Gelombang PHK Melanda Awal 2025: Lebih dari 18 Ribu Pekerja Kehilangan Pekerjaan dalam Dua Bulan

Kementerian Ketenagakerjaan (Kemnaker) melaporkan lonjakan signifikan dalam jumlah pekerja yang terkena Pemutusan Hubungan Kerja (PHK) pada awal tahun 2025. Data terbaru menunjukkan bahwa hingga akhir Februari 2025, sebanyak 18.610 pekerja telah kehilangan pekerjaan mereka di berbagai sektor industri. Angka ini menandai peningkatan tajam dibandingkan bulan Januari, menimbulkan kekhawatiran tentang stabilitas pasar kerja di Indonesia.

Lonjakan PHK ini menjadi perhatian serius karena mencerminkan peningkatan empat kali lipat hanya dalam satu bulan. Data Kemnaker menunjukkan adanya penambahan 15.285 pekerja yang di-PHK dibandingkan dengan angka Januari 2025 yang hanya mencatat 3.325 kasus. "Pada periode Januari hingga Februari 2025, terdapat 18.610 tenaga kerja yang dilaporkan terkena PHK," demikian pernyataan resmi dari Kemnaker, seperti yang tercantum dalam ikhtisar data di situs web Satu Data Kemnaker.

Distribusi PHK tidak merata di seluruh wilayah Indonesia. Provinsi Jawa Tengah menjadi wilayah dengan dampak PHK paling signifikan, menyumbang 57,37% dari total kasus PHK yang dilaporkan secara nasional. Jumlah pekerja yang kehilangan pekerjaan di Jawa Tengah mencapai angka yang mengkhawatirkan, terutama karena pada bulan Januari, provinsi ini tidak mencatat adanya kasus PHK.

Berikut rincian wilayah yang mengalami dampak PHK:

  • Jawa Tengah: Mengalami lonjakan signifikan, dari tidak ada PHK di Januari menjadi penyumbang terbesar kasus PHK nasional di Februari.
  • DKI Jakarta: Meskipun mencatat jumlah PHK tertinggi di Januari (2.650 kasus), angka ini tidak mengalami peningkatan di Februari.
  • Riau: Mengalami peningkatan tajam, dari 323 kasus PHK di Januari menjadi 3.530 kasus di Februari.
  • Jawa Timur: Mencatat penambahan 978 kasus PHK, setelah tidak ada PHK yang dilaporkan di Januari.
  • Banten: Mengalami peningkatan dari 149 kasus PHK di Januari menjadi 411 kasus di Februari.
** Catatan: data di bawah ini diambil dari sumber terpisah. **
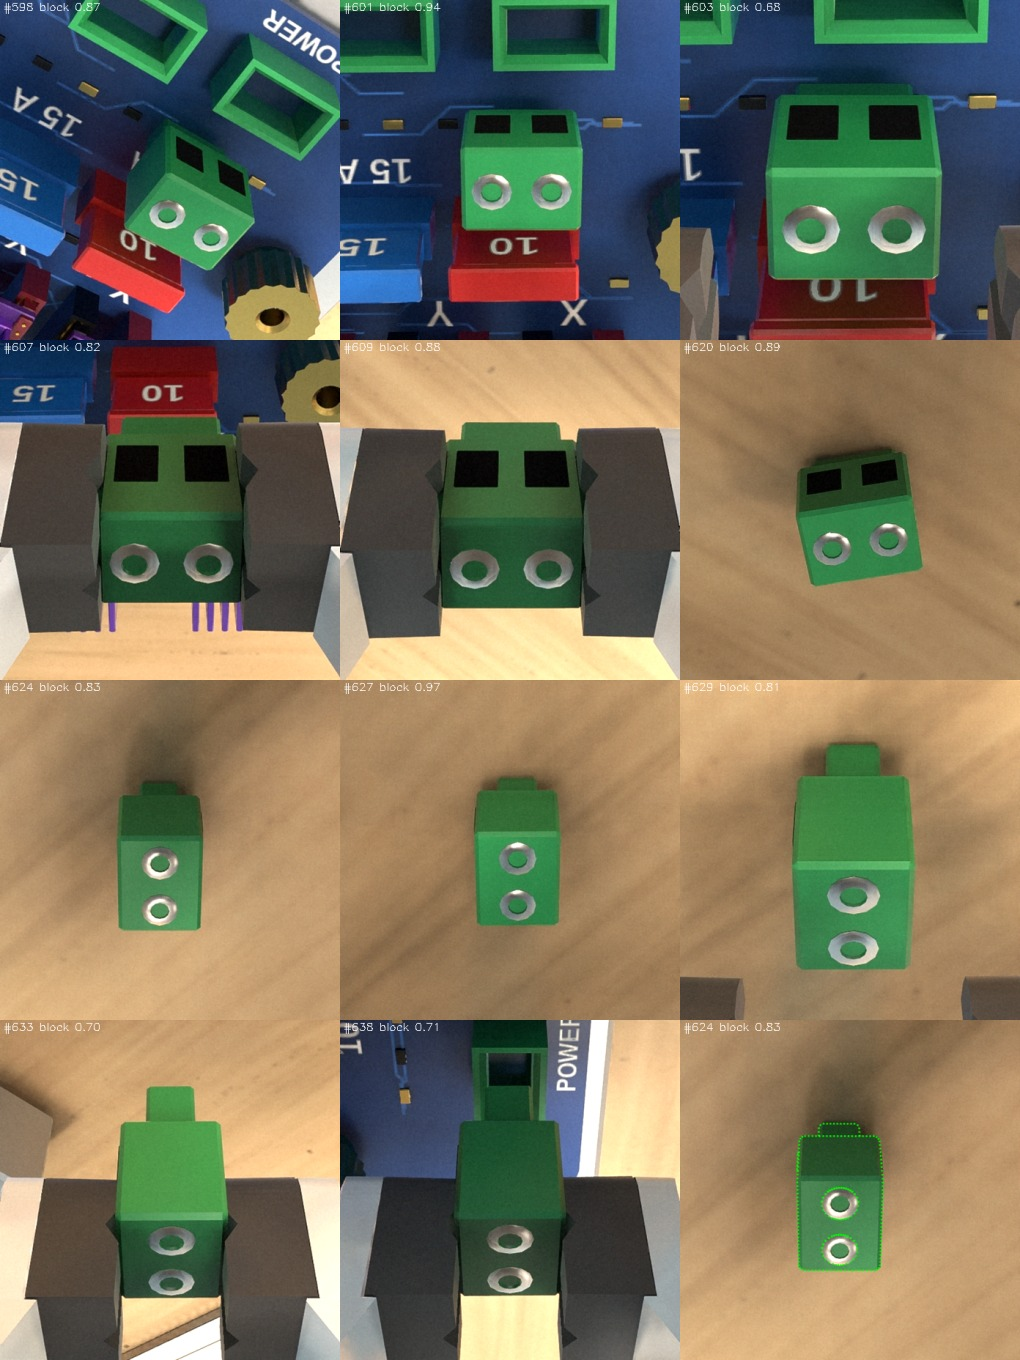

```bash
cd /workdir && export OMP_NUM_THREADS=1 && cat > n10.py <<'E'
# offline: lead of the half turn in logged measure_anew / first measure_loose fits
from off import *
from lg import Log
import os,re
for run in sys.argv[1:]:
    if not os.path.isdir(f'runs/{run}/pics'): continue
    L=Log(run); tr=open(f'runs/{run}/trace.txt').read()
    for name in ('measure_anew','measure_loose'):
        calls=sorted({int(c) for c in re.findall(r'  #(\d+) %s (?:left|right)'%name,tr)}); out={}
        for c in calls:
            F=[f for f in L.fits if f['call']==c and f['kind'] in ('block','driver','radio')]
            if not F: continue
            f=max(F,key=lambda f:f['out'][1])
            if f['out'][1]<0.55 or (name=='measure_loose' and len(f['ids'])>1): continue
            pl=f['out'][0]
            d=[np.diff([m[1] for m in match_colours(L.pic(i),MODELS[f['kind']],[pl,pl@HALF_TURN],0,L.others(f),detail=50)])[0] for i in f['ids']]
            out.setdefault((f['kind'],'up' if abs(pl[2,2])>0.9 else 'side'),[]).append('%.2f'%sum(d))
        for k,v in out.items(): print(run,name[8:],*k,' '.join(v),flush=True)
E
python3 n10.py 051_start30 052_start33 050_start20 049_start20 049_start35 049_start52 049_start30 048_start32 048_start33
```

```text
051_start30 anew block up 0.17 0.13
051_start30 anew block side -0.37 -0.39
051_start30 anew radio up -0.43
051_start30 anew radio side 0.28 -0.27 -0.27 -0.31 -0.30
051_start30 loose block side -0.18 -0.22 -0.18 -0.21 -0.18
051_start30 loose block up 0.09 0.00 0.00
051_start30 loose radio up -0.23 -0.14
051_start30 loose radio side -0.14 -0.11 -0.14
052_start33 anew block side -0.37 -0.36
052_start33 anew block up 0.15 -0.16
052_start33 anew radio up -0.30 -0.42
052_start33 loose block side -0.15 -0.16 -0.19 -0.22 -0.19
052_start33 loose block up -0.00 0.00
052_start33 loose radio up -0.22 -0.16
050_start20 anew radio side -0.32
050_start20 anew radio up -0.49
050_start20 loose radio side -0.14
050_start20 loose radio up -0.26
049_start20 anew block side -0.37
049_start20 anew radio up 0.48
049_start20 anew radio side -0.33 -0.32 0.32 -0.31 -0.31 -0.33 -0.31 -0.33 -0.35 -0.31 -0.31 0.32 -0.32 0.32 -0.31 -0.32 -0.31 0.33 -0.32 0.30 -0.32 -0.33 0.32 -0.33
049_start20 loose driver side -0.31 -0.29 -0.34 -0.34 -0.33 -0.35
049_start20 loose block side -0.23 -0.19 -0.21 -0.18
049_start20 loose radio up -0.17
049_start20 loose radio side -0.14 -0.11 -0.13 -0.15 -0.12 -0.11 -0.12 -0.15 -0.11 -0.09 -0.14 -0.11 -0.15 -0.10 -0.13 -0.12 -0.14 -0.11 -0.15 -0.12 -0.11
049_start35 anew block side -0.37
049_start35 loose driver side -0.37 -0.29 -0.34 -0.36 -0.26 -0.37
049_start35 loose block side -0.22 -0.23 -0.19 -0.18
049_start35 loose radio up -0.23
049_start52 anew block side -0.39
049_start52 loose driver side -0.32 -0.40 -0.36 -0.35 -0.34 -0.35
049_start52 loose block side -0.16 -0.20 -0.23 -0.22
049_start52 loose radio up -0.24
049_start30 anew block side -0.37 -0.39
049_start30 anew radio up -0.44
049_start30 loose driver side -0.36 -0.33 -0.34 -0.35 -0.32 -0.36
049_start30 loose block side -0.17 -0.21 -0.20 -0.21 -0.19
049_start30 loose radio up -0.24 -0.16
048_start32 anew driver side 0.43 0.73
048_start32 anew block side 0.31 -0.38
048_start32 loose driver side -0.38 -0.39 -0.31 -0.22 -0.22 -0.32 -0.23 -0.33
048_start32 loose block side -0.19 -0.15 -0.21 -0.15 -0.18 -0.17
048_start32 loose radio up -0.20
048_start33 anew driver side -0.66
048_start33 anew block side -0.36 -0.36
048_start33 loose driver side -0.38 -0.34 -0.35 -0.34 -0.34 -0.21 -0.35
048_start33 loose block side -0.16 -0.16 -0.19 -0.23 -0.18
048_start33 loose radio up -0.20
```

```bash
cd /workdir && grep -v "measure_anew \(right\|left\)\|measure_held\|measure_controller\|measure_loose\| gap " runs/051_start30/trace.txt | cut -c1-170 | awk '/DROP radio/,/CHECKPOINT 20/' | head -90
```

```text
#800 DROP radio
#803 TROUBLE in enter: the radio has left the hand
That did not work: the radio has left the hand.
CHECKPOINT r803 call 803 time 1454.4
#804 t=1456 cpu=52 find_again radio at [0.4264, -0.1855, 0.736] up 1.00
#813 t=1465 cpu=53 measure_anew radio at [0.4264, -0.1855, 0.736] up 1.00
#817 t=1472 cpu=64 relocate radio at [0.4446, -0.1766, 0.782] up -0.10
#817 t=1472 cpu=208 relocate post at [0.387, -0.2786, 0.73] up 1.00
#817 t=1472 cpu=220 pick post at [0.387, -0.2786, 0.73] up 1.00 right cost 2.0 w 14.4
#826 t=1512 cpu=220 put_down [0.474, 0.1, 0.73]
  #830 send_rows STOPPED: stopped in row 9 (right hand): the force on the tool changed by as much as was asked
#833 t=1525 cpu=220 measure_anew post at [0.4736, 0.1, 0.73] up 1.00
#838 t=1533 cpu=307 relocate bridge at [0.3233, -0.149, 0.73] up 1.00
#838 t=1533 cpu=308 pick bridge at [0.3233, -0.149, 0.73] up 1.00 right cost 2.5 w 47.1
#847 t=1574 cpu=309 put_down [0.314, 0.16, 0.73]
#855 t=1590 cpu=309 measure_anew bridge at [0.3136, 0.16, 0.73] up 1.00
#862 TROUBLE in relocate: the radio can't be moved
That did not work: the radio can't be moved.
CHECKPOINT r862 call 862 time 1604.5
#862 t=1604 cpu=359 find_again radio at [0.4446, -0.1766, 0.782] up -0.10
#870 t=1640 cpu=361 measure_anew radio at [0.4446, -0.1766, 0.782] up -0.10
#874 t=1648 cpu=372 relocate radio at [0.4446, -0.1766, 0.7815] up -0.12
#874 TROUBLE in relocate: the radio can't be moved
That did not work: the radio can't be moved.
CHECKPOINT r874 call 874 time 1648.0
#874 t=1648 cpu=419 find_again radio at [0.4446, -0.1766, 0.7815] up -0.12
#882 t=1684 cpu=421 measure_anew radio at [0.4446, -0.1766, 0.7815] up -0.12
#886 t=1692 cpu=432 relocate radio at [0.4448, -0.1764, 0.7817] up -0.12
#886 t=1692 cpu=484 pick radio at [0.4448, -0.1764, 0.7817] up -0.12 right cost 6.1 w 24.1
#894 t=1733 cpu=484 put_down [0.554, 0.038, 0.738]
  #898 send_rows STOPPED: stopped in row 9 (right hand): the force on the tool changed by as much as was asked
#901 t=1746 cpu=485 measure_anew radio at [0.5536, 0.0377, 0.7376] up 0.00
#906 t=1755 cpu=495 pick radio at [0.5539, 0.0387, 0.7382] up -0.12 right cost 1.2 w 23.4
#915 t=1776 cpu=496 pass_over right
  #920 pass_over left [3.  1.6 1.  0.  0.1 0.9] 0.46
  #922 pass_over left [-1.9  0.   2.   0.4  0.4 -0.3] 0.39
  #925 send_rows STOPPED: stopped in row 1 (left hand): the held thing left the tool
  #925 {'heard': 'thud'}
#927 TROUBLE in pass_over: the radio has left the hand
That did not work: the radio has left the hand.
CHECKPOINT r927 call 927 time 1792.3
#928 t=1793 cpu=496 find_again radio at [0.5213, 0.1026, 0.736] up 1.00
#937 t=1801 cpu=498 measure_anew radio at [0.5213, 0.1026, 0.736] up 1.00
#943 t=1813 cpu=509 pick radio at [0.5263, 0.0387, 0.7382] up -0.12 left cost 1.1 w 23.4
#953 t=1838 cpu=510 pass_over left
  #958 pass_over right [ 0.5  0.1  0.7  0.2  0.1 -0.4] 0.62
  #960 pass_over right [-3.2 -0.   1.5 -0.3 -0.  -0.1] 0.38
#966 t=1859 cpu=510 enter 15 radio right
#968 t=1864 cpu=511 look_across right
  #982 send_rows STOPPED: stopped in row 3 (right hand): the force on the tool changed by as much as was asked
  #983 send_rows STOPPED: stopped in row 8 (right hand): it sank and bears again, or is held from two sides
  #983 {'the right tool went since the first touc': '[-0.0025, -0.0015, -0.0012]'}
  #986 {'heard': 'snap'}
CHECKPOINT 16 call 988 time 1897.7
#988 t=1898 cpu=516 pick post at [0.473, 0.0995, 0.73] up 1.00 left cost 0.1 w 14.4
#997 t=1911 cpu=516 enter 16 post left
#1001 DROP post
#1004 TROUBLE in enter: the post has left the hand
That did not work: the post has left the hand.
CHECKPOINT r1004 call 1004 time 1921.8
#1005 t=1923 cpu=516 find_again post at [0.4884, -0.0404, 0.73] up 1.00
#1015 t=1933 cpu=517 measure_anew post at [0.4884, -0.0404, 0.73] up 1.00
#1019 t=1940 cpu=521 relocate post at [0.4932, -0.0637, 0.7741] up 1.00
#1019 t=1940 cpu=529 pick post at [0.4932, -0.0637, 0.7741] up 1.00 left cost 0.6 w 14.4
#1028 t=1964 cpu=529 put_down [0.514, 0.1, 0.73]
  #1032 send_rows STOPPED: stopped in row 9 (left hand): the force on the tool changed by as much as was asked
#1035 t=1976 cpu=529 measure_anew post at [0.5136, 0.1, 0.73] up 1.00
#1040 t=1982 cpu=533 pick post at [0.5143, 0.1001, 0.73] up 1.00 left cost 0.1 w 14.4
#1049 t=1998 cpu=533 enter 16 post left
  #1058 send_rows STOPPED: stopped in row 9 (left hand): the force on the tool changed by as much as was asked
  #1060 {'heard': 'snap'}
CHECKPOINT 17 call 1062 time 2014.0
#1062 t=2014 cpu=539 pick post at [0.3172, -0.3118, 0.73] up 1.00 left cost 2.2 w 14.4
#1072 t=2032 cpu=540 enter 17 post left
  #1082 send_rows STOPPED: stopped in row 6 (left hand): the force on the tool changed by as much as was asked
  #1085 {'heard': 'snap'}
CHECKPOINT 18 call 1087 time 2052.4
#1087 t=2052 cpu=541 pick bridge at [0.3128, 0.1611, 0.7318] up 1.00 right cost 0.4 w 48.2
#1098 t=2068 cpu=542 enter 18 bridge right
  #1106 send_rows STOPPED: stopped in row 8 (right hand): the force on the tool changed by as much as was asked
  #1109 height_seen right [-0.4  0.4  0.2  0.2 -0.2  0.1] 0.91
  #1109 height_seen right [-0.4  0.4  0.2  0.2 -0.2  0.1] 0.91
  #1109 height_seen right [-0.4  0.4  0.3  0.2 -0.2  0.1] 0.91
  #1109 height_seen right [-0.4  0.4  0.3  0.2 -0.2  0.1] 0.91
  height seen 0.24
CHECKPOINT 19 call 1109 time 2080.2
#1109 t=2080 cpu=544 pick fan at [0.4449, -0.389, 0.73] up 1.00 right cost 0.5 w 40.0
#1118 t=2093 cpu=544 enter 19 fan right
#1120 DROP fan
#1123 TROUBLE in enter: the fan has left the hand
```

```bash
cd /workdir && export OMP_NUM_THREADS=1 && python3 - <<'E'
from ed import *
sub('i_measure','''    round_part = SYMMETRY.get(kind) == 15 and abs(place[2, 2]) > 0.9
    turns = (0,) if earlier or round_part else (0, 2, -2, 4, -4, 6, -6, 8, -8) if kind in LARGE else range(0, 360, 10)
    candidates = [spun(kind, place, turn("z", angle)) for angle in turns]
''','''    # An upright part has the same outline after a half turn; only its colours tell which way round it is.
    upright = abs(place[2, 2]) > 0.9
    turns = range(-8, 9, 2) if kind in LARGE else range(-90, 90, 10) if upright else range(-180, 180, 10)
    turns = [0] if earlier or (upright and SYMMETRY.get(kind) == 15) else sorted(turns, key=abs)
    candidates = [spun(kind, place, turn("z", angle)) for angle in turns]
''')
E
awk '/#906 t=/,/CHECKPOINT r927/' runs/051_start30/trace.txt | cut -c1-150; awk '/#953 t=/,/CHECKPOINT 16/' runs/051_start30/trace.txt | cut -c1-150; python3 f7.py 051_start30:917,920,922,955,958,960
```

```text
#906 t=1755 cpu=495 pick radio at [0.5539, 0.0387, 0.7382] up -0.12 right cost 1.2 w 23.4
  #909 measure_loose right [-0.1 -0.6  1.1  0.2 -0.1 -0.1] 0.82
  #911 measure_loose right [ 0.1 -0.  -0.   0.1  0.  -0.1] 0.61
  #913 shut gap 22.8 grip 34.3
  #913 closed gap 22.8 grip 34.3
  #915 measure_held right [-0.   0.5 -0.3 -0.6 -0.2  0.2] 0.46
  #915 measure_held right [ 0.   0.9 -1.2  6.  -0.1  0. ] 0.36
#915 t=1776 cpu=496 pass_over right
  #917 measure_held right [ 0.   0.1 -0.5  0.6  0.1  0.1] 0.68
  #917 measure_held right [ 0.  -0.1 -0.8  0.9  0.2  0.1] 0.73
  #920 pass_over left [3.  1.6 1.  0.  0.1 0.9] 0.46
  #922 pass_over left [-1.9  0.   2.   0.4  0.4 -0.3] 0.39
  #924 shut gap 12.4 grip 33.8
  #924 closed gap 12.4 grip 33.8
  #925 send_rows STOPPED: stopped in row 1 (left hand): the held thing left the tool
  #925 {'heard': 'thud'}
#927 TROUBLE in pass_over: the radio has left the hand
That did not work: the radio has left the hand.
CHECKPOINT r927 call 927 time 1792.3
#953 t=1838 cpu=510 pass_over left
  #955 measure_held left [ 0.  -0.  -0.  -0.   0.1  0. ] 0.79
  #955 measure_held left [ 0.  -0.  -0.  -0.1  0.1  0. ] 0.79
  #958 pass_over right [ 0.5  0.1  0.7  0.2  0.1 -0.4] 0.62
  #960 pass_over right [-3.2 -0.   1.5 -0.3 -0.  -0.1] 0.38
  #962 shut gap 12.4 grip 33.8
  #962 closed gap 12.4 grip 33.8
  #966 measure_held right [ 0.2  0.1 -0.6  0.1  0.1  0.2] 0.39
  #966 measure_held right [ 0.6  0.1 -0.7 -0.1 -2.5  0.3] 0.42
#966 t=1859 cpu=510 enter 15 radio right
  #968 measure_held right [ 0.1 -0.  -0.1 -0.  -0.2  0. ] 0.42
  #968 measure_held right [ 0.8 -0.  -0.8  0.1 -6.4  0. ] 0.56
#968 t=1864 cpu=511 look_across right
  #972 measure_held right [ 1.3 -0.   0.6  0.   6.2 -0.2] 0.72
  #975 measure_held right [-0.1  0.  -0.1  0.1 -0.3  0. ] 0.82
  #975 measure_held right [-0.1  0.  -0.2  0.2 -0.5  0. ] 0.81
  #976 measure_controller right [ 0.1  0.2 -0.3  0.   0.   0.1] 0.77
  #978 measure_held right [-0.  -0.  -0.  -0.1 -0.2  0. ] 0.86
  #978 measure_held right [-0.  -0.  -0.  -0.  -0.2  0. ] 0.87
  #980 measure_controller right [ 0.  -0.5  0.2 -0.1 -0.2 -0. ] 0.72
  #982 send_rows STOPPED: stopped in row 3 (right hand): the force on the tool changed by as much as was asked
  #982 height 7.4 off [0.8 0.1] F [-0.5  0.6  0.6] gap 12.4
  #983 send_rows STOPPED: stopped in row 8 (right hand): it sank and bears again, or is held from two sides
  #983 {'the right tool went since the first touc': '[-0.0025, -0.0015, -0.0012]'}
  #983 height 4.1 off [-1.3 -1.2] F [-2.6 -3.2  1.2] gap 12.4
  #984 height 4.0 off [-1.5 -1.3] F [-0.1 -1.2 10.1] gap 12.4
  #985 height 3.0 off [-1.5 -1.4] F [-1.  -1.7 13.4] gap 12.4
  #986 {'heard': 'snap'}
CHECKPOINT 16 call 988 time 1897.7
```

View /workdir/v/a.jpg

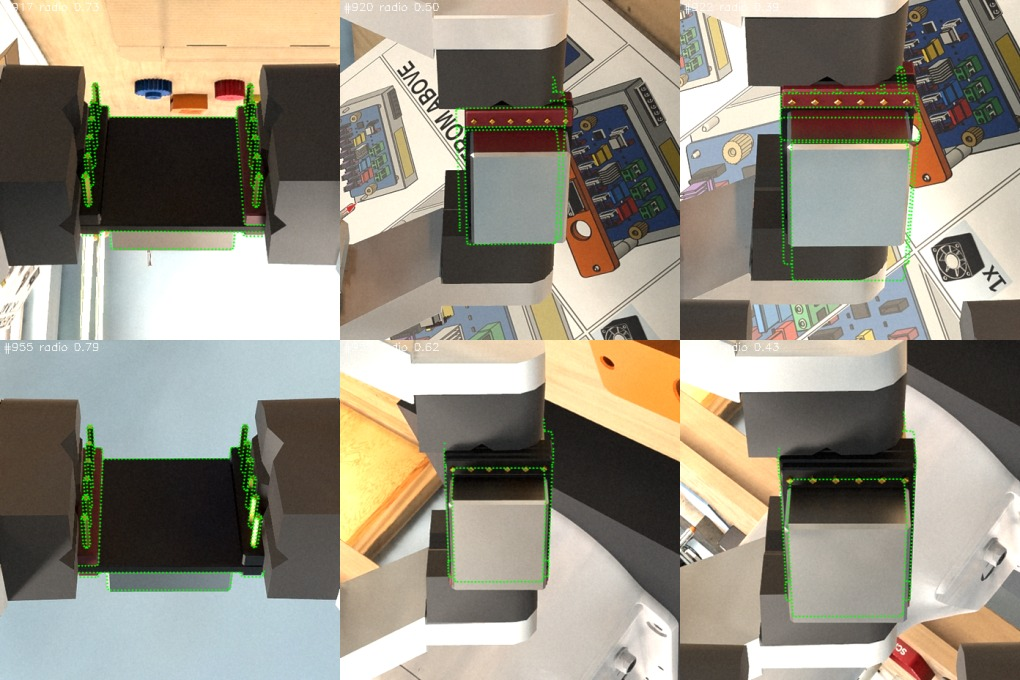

Lonjakan PHK ini memunculkan pertanyaan tentang faktor-faktor yang mendasari fenomena ini. Analis ekonomi menduga bahwa kombinasi antara perlambatan ekonomi global, perubahan kebijakan industri, dan otomatisasi di berbagai sektor dapat menjadi penyebab utama. Pemerintah diharapkan segera mengambil langkah-langkah strategis untuk mengatasi dampak PHK, termasuk memberikan pelatihan keterampilan bagi pekerja yang terdampak, memfasilitasi pencarian kerja, dan memberikan dukungan finansial sementara untuk meringankan beban ekonomi mereka. Selain itu, penting untuk menciptakan iklim investasi yang kondusif untuk mendorong pertumbuhan ekonomi dan menciptakan lapangan kerja baru. Situasi ini memerlukan respons cepat dan terkoordinasi dari semua pihak terkait untuk meminimalkan dampak negatifnya terhadap kesejahteraan masyarakat dan stabilitas ekonomi nasional.